Jul 31, 2009
Manga reveiw of Hayate Cross Blade Volume 3 by Shizuru Hayashiya. Translated by Adrienne Beck. Adapted by Ed Chavez. Originally published in Japan by Media Works. Published in US by Tor/Seven Seas, $9.99, Rated Older Teen 16+.
Well, we finally find out why Mizuchi wants to beat Ayana so bad. Mizuchi asked Ayana to be her sister-in-arms two times, but was rejected on both occasions. It doesn't help that Ayana doesn't even remember Mizuchi when she sees her, adding insult to injury. They finally get to rumble at the beginning of this volume as Ayana and Hayate take on Mizuchi and Sou in a Hoshitori match to move up to Rank B. The real meat of Volume 3 concerns a fighting pair of swordbearers named Jun and Yuho. Jun happens to be Ayana's roommate and might even be a better swordsgirl than her. But she's not at the top of her game right now because she picks battles with weak opponents.

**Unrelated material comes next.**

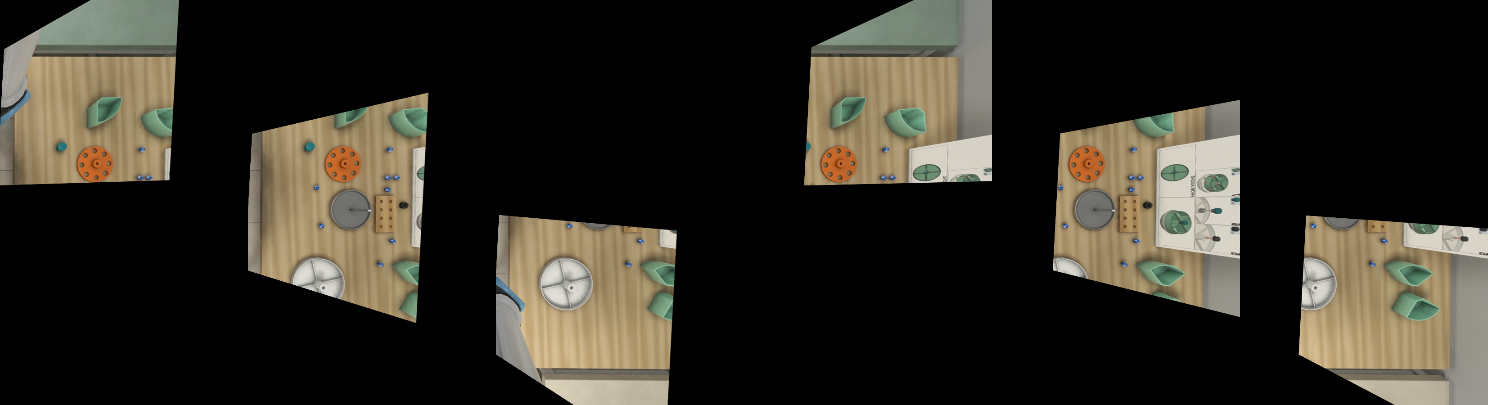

Yuho, her sister-in-arms, is very sickly, and Jun doesn't want to push her too far physically by fighting against strong pairs. Yuho's condition has been deteriorating and her mom is coming to check on her, which might even lead to Yuho being withdrawn from the school. Before she gets even sicker, Yuho wants to set up a final duel with her and Jun taking on Ayana and Hayate.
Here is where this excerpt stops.